Price war pushes down revenues at Dialog; one-off costs cause LKR7.7 billion loss

14 Aug 2009

Sri Lanka’s largest cellco by subscribers, Dialog Telekom, has posted its results for the second quarter of 2009, showing that consolidated revenues fell by 4.6% year-on-year to LKR8.75 billion (USD76 million) due to tough price competition and a slow economy. The GSM operator, a subsidiary of Malaysia’s Axiata (formerly TM International), recorded a net loss of LKR7.67 billion in the three months to the end of June, compared to a quarterly net profit of LKR335 million a year before, as it said administrative costs in 2Q 2009 almost quadrupled to LKR9.1 billion from LKR2.3 billion a year ago, including a LKR6.0 billion one-off write-down of older network equipment. It was the company’s fourth straight quarterly loss, as it invests heavily in mobile, backbone, broadband internet and fixed-wireless infrastructure, and applies hefty discounts to mobile services to maintain its lead in the market. Dialog announced that on 12 August it launched services in Kilinochchi, Mullaitivu and four other towns in former war zones in Sri Lanka’s north, and plans to expand rapidly across other areas where fighting between government and rebel forces recently ceased. Dialog intends to roll out its 2G and 3G/3.5G mobile services, CDMA-based fixed line and WiMAX-based broadband services across the country’s Eastern and Northern provinces. Dialog’s core mobile revenues were LKR7.9 billion in April-June 2009, down from LKR8.3 billion a year earlier, although up from LKR7.7 billion quarter-on-quarter. The operator had 5.99 million cellular subscribers by mid-2009, up 25% from a year earlier and up 2% from the first quarter. Meanwhile, Dialog’s pay-TV service signed up around 136,000 subscribers by end-June, up 5% from the end of March.

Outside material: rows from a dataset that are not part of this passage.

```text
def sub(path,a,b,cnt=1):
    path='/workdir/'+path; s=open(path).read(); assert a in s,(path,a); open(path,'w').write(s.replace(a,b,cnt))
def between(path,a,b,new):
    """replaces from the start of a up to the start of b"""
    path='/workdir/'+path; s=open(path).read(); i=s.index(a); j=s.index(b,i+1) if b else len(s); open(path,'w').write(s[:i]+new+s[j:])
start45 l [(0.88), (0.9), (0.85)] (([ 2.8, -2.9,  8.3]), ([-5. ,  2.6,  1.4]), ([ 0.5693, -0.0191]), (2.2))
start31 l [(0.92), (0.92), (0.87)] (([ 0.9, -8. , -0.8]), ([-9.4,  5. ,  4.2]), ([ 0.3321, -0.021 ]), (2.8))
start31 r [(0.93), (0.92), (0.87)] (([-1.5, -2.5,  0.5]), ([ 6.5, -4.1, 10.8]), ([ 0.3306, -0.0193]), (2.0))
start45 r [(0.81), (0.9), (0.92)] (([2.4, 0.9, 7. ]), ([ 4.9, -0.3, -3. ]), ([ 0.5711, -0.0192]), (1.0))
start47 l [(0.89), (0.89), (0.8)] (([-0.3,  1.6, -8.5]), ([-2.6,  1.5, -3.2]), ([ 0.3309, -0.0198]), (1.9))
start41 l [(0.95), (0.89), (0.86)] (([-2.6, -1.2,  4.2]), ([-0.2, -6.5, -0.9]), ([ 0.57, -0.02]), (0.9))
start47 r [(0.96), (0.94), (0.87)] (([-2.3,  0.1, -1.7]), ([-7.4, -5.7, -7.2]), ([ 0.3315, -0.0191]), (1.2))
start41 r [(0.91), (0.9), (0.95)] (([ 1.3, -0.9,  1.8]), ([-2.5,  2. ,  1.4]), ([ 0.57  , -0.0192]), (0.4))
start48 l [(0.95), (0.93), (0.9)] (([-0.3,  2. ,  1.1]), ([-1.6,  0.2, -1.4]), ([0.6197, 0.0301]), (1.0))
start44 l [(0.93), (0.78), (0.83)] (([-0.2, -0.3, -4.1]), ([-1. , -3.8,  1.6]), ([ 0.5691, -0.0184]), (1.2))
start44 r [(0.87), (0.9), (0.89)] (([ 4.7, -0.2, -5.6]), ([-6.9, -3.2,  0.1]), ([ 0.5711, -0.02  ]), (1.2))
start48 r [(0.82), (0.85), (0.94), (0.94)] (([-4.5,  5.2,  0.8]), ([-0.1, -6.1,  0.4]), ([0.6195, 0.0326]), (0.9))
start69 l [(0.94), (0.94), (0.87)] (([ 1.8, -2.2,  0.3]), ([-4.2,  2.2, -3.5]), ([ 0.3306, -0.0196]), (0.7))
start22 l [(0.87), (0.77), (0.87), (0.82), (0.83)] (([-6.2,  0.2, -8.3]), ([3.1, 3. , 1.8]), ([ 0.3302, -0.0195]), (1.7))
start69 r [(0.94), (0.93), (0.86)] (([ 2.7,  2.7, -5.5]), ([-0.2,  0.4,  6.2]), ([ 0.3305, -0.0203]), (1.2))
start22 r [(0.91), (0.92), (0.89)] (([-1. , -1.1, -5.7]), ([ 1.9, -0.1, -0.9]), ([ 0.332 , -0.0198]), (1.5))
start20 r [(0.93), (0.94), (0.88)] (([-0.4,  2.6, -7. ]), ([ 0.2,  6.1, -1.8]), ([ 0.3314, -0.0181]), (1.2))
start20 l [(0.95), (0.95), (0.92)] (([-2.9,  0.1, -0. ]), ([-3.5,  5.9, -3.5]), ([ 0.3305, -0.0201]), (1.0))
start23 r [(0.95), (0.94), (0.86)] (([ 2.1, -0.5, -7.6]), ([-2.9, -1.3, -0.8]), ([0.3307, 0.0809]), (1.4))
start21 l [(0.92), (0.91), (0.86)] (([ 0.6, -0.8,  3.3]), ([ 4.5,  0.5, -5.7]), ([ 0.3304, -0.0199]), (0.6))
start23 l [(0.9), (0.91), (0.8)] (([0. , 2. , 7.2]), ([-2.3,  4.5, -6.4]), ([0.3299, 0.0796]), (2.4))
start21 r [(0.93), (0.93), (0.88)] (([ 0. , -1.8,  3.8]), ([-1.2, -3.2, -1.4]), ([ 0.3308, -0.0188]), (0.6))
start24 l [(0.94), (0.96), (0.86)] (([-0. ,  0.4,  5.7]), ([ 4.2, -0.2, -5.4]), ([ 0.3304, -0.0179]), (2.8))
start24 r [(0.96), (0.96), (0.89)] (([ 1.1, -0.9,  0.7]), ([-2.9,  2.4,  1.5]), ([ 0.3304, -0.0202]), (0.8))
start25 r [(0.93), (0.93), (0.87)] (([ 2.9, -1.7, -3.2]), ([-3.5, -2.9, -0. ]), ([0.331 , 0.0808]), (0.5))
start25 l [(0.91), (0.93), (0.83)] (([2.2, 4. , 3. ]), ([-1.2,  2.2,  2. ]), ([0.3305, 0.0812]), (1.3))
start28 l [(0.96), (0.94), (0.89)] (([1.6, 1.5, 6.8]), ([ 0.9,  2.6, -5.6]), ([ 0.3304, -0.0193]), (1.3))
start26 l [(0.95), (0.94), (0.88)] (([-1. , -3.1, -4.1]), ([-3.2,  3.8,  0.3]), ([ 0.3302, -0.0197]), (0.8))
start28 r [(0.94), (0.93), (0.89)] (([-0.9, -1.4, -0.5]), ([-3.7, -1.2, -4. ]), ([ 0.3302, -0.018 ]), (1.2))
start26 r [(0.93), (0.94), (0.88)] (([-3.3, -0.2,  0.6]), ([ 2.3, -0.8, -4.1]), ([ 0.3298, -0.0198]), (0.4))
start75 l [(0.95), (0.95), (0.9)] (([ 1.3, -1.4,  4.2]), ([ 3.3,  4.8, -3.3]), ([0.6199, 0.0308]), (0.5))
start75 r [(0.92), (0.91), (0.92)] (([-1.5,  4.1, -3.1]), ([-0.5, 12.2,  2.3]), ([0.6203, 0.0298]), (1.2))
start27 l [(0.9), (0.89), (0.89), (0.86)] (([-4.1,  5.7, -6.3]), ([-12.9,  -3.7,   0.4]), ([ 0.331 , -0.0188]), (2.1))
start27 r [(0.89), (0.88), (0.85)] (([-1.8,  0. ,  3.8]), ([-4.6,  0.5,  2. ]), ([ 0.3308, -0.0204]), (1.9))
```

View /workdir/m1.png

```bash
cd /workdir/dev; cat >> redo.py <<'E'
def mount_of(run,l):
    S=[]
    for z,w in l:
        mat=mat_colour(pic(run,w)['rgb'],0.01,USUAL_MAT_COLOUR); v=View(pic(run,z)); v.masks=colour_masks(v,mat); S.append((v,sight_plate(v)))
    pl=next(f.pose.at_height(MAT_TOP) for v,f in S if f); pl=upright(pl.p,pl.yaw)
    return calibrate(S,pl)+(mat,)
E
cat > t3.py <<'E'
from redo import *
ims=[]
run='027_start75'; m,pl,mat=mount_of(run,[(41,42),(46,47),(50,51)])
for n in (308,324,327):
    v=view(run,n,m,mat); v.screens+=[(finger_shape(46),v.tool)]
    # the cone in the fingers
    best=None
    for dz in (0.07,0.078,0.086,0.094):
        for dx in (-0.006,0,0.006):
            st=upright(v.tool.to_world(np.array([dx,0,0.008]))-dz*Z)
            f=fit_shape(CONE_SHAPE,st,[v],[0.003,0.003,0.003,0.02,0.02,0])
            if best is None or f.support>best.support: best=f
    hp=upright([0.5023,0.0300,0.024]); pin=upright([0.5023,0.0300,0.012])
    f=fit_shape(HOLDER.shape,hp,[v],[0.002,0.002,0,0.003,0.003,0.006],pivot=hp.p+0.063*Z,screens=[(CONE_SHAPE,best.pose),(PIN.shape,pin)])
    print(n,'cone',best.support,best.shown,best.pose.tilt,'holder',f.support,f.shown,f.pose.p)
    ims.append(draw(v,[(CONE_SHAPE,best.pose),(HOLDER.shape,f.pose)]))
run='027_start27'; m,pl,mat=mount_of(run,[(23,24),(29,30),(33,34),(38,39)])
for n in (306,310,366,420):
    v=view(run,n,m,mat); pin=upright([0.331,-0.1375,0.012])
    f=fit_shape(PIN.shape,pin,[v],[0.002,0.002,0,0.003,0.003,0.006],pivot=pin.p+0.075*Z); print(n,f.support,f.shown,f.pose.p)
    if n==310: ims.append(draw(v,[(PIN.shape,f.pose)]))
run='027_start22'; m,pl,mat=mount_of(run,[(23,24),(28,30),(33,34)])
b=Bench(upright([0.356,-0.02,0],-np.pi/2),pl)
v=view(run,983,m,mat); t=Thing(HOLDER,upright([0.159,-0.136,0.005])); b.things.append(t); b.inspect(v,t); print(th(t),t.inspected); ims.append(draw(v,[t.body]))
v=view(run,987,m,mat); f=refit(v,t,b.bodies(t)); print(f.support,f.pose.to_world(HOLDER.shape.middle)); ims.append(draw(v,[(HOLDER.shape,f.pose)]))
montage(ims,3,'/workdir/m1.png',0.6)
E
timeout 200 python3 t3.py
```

Sri Lanka’s mobile price war has been fuelled by the arrival of Indian-owned Bharti Airtel which launched as the fifth operator at the beginning of this year, and announced last month it had signed up one million customers, attracted by offers such as free incoming calls. The GSM unit of incumbent fixed line operator, Mobitel, increased its subscriber base by 61% year-on-year to 2.99 million at end-June 2009, whilst Hong Kong-backed Hutchison Telecommunications Lanka appeared to be a victim of the price war, reporting that subscribers dropped to 536,000 by mid-2009 from 772,000 the previous quarter. Tigo Sri Lanka, owned by Luxembourg-based Millicom International Cellular (MIC), has not reported customer figures for 2Q as MIC is in the process of selling its Asian businesses; Tigo had 2.11 million subscribers as of end-March 2009.